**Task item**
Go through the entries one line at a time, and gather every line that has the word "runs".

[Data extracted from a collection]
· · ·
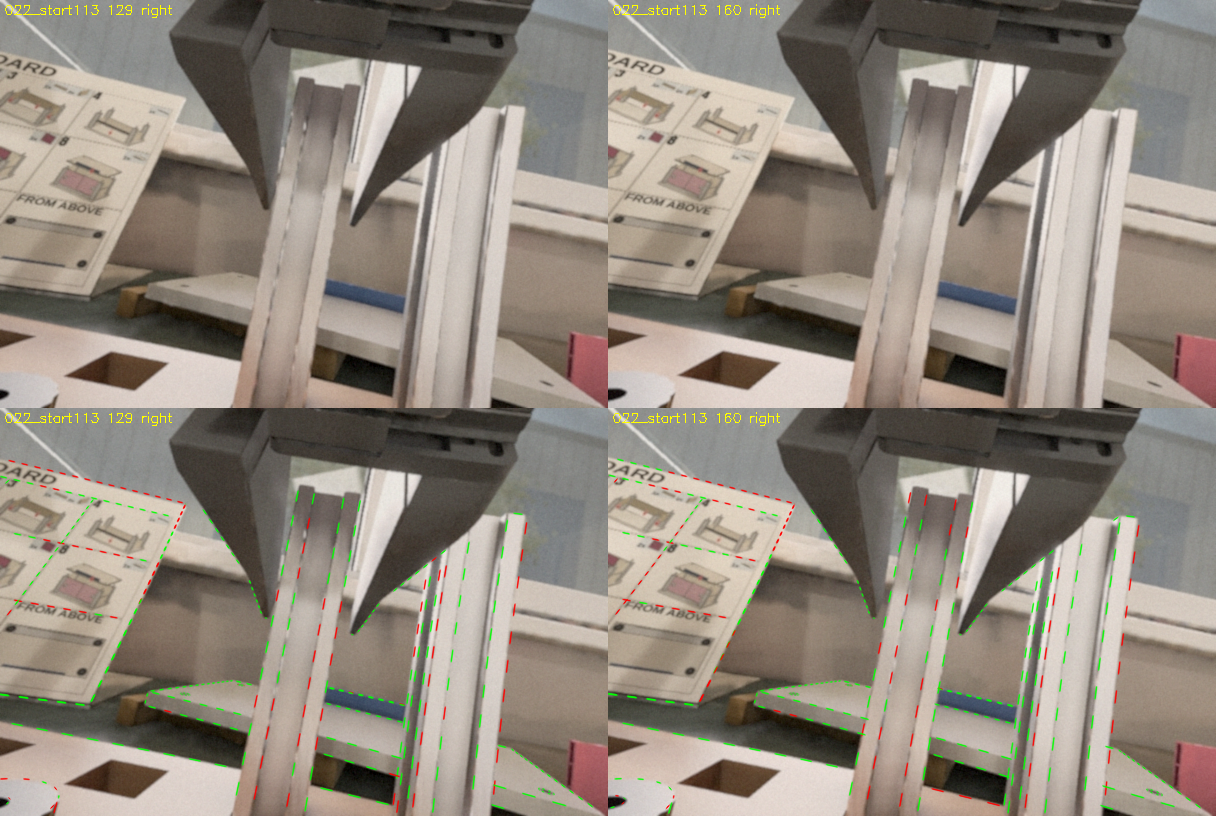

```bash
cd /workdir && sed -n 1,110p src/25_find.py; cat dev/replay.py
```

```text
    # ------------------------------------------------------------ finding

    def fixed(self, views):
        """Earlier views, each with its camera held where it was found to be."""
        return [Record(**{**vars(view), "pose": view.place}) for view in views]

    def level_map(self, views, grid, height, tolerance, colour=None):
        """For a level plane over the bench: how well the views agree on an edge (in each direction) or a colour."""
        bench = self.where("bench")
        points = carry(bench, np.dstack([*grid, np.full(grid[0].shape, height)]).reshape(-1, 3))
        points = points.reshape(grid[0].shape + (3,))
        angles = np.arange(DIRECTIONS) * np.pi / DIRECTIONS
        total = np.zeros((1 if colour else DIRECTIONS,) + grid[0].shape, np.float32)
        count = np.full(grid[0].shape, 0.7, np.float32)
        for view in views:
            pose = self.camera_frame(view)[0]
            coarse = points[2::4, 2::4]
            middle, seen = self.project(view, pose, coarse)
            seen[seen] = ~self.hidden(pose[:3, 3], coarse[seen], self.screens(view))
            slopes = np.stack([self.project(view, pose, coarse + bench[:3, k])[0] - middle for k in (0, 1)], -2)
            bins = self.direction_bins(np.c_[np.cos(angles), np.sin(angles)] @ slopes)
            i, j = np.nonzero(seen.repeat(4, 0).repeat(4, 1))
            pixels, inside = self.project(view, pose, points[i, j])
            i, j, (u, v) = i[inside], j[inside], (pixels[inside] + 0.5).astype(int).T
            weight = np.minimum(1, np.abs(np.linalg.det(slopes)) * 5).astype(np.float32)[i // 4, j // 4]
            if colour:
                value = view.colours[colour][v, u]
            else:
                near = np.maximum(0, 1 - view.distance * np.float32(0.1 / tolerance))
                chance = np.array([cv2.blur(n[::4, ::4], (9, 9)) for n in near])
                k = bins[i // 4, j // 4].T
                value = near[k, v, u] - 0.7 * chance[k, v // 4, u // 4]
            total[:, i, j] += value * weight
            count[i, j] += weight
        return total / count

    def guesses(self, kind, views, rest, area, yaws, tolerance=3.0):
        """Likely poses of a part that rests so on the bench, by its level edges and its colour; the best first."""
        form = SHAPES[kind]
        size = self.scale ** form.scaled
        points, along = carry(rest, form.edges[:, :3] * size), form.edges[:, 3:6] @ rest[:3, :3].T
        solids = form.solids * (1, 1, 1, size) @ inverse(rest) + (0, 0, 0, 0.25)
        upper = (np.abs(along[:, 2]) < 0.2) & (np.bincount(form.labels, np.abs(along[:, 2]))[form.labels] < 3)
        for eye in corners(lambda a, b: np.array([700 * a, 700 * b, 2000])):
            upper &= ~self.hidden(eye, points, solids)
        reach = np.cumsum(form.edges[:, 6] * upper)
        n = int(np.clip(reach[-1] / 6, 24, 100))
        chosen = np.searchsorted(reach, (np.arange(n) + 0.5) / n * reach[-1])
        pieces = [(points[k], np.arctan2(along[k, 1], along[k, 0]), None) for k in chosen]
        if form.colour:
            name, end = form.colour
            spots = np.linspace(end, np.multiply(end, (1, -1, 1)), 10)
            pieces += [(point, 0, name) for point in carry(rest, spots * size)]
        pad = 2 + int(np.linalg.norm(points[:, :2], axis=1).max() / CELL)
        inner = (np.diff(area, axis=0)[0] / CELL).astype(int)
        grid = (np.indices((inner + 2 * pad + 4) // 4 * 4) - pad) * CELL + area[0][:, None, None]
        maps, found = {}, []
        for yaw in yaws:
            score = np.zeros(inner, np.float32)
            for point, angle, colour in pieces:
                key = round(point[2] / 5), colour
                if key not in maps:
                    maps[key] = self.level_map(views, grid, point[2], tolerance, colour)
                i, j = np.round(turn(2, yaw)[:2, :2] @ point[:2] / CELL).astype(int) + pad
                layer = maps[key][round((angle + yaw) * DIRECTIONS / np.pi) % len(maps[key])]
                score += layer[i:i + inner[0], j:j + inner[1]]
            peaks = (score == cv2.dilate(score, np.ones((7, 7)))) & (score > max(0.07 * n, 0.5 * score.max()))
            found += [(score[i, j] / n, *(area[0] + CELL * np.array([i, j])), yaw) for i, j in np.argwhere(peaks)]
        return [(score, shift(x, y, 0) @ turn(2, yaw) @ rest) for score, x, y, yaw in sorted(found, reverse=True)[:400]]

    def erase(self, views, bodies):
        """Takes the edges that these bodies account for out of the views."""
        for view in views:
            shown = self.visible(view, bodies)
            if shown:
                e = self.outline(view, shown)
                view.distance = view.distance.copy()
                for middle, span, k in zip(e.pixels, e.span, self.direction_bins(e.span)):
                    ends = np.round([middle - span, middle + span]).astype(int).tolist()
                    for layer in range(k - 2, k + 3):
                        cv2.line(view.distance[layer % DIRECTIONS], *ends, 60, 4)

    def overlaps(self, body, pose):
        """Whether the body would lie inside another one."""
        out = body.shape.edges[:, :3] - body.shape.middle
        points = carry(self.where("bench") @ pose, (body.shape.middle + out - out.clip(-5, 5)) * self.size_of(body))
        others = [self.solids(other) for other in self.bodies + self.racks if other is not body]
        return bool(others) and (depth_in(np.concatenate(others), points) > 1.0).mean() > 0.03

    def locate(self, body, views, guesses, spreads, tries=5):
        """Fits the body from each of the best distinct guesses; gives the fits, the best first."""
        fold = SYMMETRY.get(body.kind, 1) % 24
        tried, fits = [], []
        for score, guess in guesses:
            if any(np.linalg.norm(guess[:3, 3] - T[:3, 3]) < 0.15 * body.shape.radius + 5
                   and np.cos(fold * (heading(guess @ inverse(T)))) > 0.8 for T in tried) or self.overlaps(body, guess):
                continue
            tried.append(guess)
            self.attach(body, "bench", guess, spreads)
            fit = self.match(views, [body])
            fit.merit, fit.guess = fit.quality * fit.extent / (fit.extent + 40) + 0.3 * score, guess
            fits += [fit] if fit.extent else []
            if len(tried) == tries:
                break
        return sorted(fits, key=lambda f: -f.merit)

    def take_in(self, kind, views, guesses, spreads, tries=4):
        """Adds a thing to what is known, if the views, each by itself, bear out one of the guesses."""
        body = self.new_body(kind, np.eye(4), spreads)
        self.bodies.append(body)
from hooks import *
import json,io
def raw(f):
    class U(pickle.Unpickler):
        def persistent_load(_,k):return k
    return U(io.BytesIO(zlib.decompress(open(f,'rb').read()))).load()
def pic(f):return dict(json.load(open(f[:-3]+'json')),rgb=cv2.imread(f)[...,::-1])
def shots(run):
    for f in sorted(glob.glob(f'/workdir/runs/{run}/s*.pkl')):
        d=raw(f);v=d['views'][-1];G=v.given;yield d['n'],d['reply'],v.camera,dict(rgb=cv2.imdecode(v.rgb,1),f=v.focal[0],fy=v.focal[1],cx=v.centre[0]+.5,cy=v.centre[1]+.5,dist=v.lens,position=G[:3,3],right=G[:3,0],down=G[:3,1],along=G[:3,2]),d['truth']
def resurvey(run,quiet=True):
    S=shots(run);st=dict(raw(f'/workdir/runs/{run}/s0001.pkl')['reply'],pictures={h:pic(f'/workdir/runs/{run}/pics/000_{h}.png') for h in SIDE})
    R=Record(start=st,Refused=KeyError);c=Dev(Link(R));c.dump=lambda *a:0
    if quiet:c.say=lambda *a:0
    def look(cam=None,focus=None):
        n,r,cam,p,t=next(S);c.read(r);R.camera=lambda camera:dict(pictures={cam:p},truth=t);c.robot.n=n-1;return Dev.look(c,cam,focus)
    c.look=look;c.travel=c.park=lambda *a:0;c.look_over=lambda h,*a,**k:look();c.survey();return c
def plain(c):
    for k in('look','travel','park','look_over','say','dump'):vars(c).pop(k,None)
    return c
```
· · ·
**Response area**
    for f in sorted(glob.glob(f'/workdir/runs/{run}/s*.pkl')):
    S=shots(run);st=dict(raw(f'/workdir/runs/{run}/s0001.pkl')['reply'],pictures={h:pic(f'/workdir/runs/{run}/pics/000_{h}.png') for h in SIDE})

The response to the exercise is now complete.